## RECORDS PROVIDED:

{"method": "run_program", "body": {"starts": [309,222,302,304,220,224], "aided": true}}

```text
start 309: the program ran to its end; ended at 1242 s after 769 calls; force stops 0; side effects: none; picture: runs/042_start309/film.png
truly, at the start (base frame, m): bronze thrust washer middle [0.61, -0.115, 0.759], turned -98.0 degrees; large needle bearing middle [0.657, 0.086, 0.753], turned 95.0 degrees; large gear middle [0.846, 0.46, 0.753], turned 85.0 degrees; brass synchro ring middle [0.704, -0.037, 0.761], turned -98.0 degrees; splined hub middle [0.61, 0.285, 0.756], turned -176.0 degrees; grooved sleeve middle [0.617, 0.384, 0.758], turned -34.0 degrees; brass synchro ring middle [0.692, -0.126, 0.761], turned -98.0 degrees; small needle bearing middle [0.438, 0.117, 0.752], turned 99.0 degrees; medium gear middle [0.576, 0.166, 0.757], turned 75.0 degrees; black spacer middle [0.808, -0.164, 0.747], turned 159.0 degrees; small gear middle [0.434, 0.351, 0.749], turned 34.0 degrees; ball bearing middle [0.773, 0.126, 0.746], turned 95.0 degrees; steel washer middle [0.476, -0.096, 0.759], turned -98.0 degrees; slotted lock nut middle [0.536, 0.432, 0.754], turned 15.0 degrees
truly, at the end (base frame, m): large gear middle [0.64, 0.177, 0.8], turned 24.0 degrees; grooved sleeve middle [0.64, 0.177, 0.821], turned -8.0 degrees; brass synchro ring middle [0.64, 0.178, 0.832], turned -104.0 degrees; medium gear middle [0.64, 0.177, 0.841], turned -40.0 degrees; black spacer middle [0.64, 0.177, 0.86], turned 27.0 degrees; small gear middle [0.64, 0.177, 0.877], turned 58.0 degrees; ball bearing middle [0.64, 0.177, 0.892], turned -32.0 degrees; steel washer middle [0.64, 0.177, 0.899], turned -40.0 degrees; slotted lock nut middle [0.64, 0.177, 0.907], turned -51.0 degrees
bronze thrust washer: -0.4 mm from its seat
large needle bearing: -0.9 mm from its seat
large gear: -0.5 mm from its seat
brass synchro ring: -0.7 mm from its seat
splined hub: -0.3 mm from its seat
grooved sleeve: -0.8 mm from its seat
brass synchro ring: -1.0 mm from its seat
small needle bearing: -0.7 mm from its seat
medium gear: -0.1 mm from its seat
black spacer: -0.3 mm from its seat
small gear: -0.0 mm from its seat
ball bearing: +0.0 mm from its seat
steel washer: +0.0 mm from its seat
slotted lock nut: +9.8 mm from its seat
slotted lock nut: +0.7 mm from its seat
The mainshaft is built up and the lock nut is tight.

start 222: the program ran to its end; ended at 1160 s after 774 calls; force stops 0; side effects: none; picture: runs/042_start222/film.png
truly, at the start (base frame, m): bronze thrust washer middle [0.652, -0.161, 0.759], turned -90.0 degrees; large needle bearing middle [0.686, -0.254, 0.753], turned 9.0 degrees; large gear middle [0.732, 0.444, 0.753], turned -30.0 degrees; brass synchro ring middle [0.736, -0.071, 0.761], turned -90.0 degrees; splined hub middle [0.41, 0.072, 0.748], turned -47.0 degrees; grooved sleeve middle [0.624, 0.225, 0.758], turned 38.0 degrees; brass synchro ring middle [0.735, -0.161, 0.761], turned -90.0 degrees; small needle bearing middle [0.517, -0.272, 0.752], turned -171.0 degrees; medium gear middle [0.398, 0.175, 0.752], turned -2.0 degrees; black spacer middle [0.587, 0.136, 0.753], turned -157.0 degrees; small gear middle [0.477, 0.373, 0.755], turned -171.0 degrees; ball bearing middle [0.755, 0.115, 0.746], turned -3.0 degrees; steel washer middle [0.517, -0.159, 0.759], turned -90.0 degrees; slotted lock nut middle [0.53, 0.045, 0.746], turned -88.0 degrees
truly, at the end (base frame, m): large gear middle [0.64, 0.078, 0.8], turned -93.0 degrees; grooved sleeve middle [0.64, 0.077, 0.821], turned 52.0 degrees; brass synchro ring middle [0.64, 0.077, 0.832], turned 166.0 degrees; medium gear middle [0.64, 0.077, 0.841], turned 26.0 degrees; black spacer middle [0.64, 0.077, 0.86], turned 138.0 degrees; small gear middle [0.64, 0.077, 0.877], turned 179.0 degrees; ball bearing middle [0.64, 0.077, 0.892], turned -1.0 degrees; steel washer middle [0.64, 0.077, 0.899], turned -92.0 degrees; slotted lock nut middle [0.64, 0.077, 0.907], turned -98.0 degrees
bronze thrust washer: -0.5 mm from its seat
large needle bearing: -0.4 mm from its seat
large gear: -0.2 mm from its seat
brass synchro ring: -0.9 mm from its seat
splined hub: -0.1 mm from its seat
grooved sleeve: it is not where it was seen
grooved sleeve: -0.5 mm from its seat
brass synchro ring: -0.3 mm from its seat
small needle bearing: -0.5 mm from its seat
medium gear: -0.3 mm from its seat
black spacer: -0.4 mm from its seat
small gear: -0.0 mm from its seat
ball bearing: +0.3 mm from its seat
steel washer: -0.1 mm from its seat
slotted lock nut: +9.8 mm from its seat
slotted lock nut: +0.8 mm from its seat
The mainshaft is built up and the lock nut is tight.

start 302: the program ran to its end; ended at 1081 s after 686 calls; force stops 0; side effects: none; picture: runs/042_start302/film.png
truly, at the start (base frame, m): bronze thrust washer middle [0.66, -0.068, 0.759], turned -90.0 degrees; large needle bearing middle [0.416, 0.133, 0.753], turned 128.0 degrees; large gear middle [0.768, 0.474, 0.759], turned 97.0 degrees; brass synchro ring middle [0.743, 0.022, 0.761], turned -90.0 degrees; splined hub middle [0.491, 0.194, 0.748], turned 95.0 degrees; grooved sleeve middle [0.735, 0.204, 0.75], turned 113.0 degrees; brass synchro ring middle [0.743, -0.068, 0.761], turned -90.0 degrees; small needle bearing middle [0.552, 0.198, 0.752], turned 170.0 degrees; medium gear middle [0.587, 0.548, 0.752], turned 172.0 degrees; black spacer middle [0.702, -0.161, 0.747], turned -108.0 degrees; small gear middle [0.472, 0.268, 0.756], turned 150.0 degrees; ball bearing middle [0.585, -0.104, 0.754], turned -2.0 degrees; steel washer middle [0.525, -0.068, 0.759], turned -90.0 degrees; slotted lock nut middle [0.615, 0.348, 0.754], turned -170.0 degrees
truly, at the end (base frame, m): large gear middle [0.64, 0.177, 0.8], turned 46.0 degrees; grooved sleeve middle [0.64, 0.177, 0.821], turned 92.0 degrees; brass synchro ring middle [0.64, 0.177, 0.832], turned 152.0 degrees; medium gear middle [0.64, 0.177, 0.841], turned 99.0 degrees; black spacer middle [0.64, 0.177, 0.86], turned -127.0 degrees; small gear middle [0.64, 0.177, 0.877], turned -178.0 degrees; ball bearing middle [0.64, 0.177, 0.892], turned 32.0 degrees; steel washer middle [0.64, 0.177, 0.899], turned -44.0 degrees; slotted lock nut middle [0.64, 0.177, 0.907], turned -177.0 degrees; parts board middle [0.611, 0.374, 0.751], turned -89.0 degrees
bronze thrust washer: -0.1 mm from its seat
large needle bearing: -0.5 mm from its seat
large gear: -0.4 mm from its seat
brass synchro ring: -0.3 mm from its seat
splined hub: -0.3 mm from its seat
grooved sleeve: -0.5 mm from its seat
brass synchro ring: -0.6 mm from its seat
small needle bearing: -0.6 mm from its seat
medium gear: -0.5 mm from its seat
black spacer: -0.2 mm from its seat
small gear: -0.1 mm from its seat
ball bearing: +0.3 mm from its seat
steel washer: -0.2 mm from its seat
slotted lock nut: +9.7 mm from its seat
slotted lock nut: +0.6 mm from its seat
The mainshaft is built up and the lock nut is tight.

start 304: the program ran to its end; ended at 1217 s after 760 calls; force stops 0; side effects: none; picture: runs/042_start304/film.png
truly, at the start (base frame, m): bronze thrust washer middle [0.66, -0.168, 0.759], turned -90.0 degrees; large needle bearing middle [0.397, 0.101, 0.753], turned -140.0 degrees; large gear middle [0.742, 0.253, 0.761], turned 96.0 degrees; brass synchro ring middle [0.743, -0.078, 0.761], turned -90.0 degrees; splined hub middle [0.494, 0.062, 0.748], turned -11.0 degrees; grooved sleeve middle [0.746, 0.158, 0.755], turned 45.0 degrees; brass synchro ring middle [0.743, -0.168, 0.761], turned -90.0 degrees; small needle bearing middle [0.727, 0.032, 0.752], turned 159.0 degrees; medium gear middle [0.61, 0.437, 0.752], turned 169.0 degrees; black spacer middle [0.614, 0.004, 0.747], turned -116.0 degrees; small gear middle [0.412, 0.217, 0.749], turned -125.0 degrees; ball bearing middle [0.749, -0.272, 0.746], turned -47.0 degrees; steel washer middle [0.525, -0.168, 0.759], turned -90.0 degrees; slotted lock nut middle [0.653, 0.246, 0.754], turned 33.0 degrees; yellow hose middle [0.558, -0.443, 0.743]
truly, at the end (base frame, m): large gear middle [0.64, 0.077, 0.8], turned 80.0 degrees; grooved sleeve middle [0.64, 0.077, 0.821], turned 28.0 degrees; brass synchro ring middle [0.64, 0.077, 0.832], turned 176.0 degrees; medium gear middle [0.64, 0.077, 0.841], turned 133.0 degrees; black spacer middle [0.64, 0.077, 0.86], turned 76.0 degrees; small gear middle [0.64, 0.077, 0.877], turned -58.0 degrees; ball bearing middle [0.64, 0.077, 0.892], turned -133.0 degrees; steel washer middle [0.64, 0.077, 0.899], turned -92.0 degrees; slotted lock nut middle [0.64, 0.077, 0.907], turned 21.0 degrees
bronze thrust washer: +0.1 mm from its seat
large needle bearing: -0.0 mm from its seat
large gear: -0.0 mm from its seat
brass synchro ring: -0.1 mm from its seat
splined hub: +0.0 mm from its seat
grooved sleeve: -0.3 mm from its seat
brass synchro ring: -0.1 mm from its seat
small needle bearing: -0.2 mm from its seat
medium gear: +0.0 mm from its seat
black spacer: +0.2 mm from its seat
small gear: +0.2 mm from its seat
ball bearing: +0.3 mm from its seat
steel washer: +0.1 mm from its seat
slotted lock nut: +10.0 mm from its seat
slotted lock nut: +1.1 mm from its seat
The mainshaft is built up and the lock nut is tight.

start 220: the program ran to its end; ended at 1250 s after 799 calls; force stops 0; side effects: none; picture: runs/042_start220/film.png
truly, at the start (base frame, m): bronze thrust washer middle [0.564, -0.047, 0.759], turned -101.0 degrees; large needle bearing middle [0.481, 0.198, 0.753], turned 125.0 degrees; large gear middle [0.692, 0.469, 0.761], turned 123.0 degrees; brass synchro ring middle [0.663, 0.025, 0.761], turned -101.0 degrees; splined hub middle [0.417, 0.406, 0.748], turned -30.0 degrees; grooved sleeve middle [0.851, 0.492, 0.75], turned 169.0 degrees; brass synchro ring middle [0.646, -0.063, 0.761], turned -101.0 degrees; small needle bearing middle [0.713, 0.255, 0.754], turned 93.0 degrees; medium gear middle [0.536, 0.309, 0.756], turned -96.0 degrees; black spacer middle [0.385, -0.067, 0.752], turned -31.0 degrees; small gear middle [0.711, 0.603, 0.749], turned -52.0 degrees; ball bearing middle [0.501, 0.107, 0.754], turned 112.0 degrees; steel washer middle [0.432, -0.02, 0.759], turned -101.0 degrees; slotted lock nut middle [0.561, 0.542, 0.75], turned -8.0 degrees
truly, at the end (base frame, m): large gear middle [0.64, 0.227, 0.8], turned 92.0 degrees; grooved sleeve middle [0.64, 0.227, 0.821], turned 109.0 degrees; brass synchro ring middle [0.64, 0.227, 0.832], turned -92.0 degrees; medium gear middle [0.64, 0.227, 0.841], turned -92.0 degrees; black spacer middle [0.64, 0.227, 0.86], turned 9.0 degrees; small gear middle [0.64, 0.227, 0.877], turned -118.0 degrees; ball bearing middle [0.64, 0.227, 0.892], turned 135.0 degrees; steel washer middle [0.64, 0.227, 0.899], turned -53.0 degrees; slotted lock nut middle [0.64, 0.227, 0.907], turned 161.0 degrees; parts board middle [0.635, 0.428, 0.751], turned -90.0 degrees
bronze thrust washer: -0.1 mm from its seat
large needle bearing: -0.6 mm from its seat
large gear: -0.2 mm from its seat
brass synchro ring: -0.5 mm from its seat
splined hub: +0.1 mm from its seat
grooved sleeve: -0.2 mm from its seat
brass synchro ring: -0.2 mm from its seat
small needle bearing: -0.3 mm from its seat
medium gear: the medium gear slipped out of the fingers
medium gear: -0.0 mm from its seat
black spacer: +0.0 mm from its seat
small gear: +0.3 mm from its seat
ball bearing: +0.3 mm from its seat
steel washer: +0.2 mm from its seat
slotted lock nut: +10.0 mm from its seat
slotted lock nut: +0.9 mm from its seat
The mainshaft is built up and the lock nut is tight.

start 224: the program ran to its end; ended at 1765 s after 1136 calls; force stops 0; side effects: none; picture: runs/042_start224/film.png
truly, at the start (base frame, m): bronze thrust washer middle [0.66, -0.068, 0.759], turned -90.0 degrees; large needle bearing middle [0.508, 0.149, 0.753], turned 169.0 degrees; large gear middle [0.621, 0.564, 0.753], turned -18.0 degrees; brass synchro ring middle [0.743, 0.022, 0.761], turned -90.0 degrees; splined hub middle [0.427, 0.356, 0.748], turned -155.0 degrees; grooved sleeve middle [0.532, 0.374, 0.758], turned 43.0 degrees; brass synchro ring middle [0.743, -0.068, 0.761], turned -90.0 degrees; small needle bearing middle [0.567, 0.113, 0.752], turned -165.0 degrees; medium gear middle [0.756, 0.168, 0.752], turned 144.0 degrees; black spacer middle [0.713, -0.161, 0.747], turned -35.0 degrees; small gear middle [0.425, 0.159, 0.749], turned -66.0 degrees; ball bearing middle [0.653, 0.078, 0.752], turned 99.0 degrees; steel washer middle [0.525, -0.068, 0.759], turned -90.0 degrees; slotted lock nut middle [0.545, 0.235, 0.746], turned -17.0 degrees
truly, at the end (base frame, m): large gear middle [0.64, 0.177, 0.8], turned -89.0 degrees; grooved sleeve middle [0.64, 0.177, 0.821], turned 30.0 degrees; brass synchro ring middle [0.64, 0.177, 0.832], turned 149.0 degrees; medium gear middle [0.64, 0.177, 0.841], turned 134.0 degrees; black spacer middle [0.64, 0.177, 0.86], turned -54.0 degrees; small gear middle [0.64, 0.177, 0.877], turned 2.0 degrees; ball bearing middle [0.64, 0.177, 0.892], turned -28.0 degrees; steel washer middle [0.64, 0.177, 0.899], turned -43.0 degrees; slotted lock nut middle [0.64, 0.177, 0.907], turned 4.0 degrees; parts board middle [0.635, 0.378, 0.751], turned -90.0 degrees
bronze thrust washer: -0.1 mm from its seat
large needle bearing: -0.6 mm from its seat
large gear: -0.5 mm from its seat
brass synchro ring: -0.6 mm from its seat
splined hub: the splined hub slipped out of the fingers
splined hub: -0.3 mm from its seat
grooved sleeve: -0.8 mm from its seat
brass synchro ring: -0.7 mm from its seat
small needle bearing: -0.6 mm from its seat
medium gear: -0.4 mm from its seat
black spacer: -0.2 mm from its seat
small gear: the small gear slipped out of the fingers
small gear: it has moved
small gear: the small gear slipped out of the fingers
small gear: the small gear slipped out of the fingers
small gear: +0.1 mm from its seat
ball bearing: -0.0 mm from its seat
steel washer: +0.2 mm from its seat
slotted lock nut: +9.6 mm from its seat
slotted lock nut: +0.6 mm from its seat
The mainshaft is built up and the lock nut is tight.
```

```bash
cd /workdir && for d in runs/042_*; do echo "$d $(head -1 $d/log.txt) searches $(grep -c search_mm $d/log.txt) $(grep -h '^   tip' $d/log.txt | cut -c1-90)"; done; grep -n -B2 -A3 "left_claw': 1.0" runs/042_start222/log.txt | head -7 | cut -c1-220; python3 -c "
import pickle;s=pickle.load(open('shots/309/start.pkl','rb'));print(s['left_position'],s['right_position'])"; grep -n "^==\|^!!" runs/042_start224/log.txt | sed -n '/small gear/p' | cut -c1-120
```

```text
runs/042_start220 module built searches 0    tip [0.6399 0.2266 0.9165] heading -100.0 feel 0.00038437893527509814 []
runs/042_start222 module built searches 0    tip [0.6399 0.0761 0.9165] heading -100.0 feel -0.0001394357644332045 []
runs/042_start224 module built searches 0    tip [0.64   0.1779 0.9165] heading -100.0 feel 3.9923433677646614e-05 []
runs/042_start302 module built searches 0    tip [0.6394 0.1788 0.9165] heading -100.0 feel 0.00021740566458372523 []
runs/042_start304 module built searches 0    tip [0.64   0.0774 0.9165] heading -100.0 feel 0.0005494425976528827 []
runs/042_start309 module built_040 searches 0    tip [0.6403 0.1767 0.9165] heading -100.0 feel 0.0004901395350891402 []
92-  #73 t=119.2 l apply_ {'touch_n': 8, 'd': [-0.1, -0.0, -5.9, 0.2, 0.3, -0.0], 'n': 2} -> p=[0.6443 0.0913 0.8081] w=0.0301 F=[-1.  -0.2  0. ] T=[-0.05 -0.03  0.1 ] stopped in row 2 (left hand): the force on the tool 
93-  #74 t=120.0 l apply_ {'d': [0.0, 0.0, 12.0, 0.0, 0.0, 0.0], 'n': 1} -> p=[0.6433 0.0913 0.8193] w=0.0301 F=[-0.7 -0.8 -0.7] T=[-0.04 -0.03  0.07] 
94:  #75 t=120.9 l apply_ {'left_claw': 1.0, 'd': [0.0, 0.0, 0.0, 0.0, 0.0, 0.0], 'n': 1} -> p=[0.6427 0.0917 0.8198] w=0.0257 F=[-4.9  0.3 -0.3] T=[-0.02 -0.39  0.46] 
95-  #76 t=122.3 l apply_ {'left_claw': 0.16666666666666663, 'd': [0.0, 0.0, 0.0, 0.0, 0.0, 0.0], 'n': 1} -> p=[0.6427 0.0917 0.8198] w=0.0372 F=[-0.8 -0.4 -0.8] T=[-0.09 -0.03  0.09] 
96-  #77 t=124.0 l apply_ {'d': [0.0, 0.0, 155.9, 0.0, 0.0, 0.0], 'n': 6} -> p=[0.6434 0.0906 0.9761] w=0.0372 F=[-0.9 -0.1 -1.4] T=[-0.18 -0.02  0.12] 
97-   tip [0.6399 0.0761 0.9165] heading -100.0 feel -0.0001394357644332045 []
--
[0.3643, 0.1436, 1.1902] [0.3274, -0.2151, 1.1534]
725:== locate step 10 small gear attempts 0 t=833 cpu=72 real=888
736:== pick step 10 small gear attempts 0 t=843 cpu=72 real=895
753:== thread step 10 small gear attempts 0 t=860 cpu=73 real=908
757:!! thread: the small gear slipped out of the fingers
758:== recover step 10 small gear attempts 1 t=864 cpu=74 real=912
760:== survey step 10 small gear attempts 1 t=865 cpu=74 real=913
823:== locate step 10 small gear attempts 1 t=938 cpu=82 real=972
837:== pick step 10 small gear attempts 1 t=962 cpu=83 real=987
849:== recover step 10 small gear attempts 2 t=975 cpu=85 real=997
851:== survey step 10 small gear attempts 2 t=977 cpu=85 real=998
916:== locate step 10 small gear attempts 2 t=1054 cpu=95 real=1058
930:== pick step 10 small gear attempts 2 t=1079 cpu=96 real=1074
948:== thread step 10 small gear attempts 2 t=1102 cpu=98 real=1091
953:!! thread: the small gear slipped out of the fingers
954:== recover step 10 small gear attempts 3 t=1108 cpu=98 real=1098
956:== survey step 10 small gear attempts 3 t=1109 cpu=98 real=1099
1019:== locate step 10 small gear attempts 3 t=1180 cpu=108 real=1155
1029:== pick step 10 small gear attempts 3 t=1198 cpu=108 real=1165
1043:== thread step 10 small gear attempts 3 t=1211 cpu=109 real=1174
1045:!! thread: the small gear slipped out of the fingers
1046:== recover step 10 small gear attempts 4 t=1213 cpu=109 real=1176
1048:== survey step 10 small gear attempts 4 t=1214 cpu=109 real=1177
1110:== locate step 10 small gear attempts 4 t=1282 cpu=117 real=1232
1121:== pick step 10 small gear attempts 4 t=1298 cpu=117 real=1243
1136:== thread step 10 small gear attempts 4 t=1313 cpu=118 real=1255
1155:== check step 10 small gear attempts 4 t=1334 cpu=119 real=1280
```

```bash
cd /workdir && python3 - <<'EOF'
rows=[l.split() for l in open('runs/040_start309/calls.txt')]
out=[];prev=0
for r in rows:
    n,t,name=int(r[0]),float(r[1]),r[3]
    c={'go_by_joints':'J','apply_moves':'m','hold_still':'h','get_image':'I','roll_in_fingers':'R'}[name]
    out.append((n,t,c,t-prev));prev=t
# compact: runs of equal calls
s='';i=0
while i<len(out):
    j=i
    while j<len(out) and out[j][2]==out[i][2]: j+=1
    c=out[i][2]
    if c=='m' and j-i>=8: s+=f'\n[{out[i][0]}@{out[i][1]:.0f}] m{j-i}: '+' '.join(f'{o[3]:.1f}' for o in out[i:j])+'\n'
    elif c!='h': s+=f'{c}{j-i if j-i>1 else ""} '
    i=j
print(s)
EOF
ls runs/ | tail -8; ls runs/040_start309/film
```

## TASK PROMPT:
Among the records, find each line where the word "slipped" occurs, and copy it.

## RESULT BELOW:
medium gear: the medium gear slipped out of the fingers
splined hub: the splined hub slipped out of the fingers
small gear: the small gear slipped out of the fingers
small gear: the small gear slipped out of the fingers
small gear: the small gear slipped out of the fingers
757:!! thread: the small gear slipped out of the fingers
953:!! thread: the small gear slipped out of the fingers
1045:!! thread: the small gear slipped out of the fingers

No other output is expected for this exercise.